NestJS-on-Express runs Express’s body parser by default. Bootstrap with bodyParser: false so the cronix adapter sees the raw bytes:

import { NestFactory } from "@nestjs/core";
import { NestExpressApplication } from "@nestjs/platform-express";
import { AppModule } from "./app.module";
const app = await NestFactory.create<NestExpressApplication>(AppModule, {
bodyParser: false,
});

Then mount cronix as Express middleware on the underlying instance:

import { handle } from "@awbx/cronix-adapter-nest";
import { MANIFEST_PATH, TRIGGER_PATH_PREFIX } from "@awbx/cronix-sdk";
app.use(MANIFEST_PATH, handle((req) => cron.handle(req)));
app.use(`${TRIGGER_PATH_PREFIX}:name`, handle((req) => cron.handle(req)));

Or invoke from inside a Nest controller:

import { All, Controller, Next, Req, Res } from "@nestjs/common";
import type { NextFunction, Request, Response } from "express";
import { handle } from "@awbx/cronix-adapter-nest";
@Controller()
export class CronController {
private readonly wrap = handle((req) => cron.handle(req));
@All("/.well-known/cron-manifest")
manifest(@Req() req: Request, @Res() res: Response, @Next() next: NextFunction) {
return this.wrap(req, res, next);
}
}

For NestFastify apps, install @awbx/cronix-adapter-fastify directly — the underlying Fastify req/reply shapes match.

No-adapter platforms

Any runtime that natively exposes Web Fetch Request / Response calls cron.handle directly. No bridge needed.

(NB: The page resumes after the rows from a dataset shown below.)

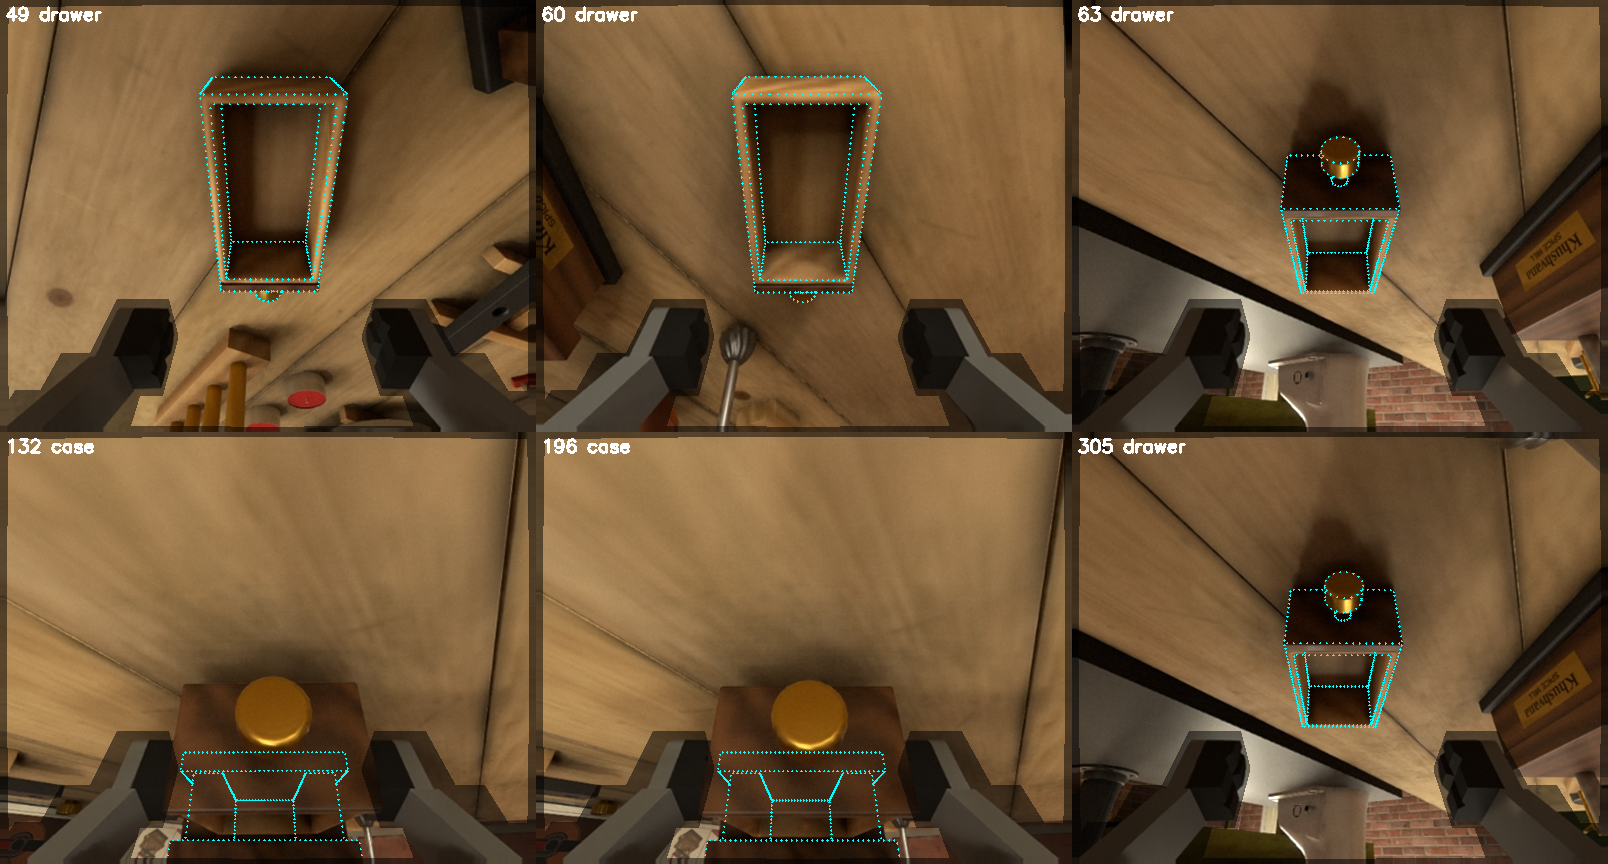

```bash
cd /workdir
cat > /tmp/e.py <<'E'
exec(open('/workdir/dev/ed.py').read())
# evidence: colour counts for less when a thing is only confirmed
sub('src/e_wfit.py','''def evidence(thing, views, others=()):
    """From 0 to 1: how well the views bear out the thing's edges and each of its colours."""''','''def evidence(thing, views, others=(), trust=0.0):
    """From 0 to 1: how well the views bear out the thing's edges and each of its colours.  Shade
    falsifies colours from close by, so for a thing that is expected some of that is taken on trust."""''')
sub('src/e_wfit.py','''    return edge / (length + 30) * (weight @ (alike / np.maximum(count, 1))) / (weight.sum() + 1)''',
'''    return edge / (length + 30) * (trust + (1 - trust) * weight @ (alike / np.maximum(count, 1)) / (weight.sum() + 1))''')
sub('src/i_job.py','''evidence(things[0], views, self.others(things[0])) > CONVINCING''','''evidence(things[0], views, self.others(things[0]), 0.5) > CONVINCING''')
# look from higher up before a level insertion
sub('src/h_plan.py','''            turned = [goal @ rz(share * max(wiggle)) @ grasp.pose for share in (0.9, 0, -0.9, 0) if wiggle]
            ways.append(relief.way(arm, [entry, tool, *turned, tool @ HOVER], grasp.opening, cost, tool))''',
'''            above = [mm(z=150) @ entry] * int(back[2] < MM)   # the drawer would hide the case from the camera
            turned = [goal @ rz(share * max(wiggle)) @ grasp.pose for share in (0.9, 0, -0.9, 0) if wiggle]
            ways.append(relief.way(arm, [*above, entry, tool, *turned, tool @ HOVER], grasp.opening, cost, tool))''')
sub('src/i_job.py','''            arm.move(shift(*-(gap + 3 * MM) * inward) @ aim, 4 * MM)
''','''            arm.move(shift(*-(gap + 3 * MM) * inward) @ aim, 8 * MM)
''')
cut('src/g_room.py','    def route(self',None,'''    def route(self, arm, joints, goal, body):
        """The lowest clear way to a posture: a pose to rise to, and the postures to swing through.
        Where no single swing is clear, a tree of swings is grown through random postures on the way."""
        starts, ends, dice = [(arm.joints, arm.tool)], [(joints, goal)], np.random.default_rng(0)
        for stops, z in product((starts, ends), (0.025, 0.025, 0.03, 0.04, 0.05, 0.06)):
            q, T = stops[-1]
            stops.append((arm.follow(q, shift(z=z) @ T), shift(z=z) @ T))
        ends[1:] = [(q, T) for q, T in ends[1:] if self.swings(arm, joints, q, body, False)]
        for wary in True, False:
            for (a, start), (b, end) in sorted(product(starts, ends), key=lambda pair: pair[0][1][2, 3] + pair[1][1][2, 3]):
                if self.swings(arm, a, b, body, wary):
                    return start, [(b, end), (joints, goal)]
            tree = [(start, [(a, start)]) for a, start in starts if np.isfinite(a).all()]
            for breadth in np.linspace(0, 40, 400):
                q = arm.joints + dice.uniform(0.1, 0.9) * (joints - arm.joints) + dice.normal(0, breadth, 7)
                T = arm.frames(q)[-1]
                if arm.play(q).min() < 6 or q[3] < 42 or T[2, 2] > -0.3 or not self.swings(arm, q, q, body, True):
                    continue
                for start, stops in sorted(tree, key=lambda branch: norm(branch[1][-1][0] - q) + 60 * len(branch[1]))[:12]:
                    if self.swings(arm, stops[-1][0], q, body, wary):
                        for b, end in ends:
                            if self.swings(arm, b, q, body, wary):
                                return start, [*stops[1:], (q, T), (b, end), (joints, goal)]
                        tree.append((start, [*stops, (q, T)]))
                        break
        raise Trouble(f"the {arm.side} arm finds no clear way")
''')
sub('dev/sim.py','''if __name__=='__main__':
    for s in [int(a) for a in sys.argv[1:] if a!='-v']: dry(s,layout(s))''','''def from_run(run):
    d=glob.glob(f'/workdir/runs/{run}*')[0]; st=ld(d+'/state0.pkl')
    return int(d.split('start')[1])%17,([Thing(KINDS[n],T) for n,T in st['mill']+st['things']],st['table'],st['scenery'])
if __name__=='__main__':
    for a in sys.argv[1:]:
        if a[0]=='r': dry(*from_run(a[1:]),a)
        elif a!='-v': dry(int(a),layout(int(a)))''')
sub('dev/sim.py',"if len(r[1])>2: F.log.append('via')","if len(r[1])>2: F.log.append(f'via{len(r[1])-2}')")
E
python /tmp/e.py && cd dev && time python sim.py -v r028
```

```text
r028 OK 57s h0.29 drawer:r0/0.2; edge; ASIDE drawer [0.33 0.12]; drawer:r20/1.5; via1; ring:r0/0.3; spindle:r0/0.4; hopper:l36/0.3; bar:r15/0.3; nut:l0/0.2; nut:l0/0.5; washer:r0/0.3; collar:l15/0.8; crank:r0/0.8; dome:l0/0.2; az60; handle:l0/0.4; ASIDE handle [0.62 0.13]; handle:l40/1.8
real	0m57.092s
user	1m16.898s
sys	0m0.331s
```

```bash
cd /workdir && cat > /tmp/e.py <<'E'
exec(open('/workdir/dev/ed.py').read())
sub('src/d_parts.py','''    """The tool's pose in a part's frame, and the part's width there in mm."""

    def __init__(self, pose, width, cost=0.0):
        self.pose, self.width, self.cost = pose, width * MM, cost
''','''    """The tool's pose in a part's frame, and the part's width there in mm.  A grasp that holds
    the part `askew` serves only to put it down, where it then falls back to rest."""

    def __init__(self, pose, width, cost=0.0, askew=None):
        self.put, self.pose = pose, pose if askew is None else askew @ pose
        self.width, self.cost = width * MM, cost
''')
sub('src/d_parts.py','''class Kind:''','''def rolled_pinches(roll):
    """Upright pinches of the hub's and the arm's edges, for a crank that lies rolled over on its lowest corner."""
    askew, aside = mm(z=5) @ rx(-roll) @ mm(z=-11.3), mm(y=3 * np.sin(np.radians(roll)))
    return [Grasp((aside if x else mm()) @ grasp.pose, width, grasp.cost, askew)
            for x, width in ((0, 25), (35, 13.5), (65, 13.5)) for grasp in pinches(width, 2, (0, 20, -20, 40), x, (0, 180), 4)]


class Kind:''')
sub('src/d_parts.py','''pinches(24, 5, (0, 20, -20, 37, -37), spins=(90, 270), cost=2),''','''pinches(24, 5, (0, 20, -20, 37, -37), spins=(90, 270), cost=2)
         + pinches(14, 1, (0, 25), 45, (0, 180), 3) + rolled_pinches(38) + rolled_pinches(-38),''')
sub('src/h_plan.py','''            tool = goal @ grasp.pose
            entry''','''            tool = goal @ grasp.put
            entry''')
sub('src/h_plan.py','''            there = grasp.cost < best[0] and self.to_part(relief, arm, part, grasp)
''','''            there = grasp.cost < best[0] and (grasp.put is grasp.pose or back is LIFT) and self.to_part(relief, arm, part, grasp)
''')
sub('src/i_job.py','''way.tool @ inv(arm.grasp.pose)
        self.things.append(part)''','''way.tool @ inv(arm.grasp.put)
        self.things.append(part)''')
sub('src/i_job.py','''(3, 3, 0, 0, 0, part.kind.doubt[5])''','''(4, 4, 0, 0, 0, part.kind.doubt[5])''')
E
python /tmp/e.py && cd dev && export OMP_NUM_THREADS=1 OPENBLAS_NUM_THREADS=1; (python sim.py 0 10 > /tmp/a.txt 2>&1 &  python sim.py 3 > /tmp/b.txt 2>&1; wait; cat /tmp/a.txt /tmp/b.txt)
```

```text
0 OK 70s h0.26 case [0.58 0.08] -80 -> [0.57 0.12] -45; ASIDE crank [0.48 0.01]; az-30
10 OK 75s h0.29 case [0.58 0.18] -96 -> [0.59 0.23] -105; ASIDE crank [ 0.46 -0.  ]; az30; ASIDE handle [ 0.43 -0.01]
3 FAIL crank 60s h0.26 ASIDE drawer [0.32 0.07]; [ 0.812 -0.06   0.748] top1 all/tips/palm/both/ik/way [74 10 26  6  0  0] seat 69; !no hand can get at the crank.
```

Hono (canonical Web Fetch demo)

import { Hono } from "hono";
import { createCron } from "@awbx/cronix-sdk";
const cron = createCron({
app: "billing",
baseUrl: "https://billing.example.com",
secret: process.env.CRON_SECRET!,
});
cron.register({
name: "reconcile",
schedule: "@hourly",
handler: async (ctx) => {
console.log(`run ${ctx.runId} attempt ${ctx.attempt}`);
return { ok: true };
},
});
const app = new Hono();
app.all("*", (c) => cron.handle(c.req.raw, { vars: { traceId: crypto.randomUUID() } }));
export default app;

Bun

Bun.serve({
port: 3000,
fetch: (req) => cron.handle(req),
});

Cloudflare Workers

export default {
fetch(req: Request) {
return cron.handle(req);
},
};

Vercel / Next.js (App Router)

app/[...cronix]/route.ts
import { cron } from "@/lib/cron";
export const GET = (req: Request) => cron.handle(req);
export const POST = (req: Request) => cron.handle(req);

Make sure the route is on the Node runtime (the default) or the Edge runtime — both work because the SDK uses Web Crypto only.